ᎣᏏᏲ. ᏙᎯᏧ? Hey, welcome back!
I’ve been doing the same workout now for 10 days or so. Yesterday I tried something a little different. I have a huge man-crush on Dr. Andrew Huberman so as I watched one of his podcasts with Dr. Craig Heller I learned about the power of cooling during workouts. You can watch the podcast here. You can also find the individual topics, that were covered, listed here.
I took notes during the podcast but I’m going to simplify it. The basics are you get hot and your body wants you to stop until your body cools down. The studies Dr. Heller did show that cooling after each set (about five minutes of the video) improved performance tripling the amount done in a workout over a month and eliminating soreness. The “trick” is that the palms should be warm to the touch but not hot and should not be cold. If the palms are cold then vasoconstriction is occurring and the heat exchange won’t happen. This is highly interesting to me because I want to improve my fitness level fast. That means I’m going to be working out nearly every day for about 2 hours. I don’t want to be sore the next day and I want to look forward to workouts. I’m not focusing on weight just fitness level.

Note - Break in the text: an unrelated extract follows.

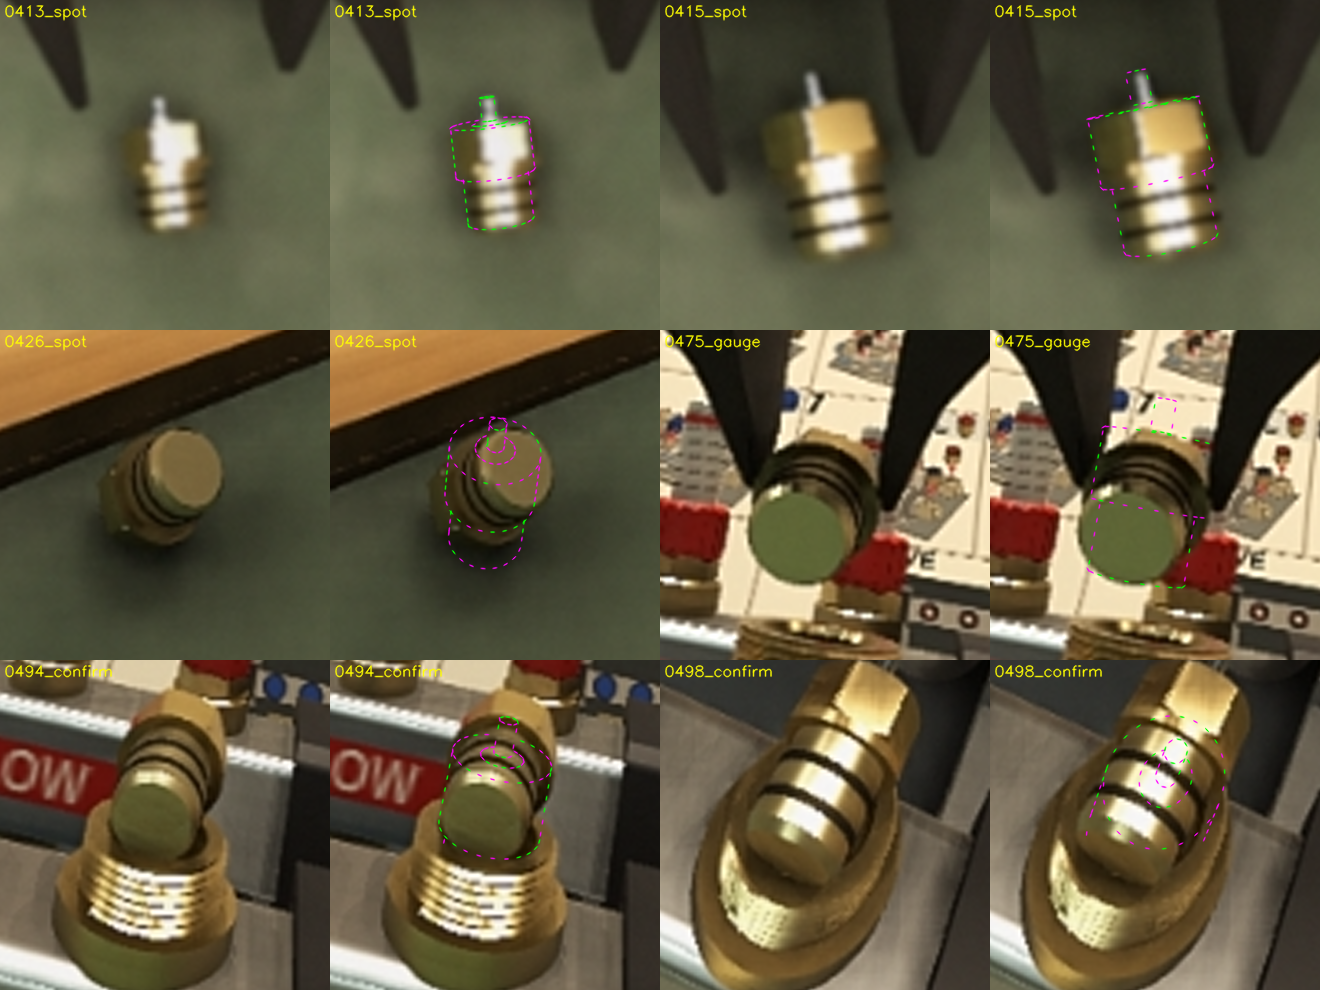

My hands sweat immensely when I start working out. I was carrying a towel when I walk. I also came up with some terrycloth gloves to separate my fingers and wick the moisture from my hand. One time I walked with the 50-pound weight vest on and had some cooling gel packs that I put a washcloth around so they wouldn’t get too cold on my hands. Those gel packs ran out of cooling about the end of the first half-mile. So I knew I’d have to do something else like maybe put a front pack on with a much larger ice pack in it so I could cool my hands better as I walked. In any case, sweaty hands are super annoying to me.
When I started my workout I did the strength exercises without cooling. I just did them. I rested briefly between each set. When I started the elliptical I did things differently. I wore the 50-pound weight vest, but I limited the time I’m on the elliptical to 3 minutes. I push pretty hard – it’s not a sprint – my level of exertion is pretty high and I’m able to carry on a conversation. While I’m on the elliptical I have the ceiling fan on and the fan that is on the elliptical. I put my hands over the fan on the elliptical to keep them cool. When that’s done then for 3 mins I rest. In later sets, I’ll stand and put my hands over the fan on the elliptical. In earlier sets, I just make sure my hands are dry. My fingers are spread and open towards the ceiling fan. This means that my 30 min elliptical workout takes 60 minutes, but instead of being dead at the end of the last workout, I feel really good. When I get to weights I lift the weight and do a set. Then I spend less time with the fan on the elliptical, but enough to keep things cooled a bit more. My rest time is about 1.5 minutes between sets. However, between workouts, my rest time is 3 mins with the drying and cooling of the palms. As well, during the 3-minute break, I may watch a video on my phone. I’ll hold the phone so only the tips of four fingers are holding the phone and my palms are still able to cool.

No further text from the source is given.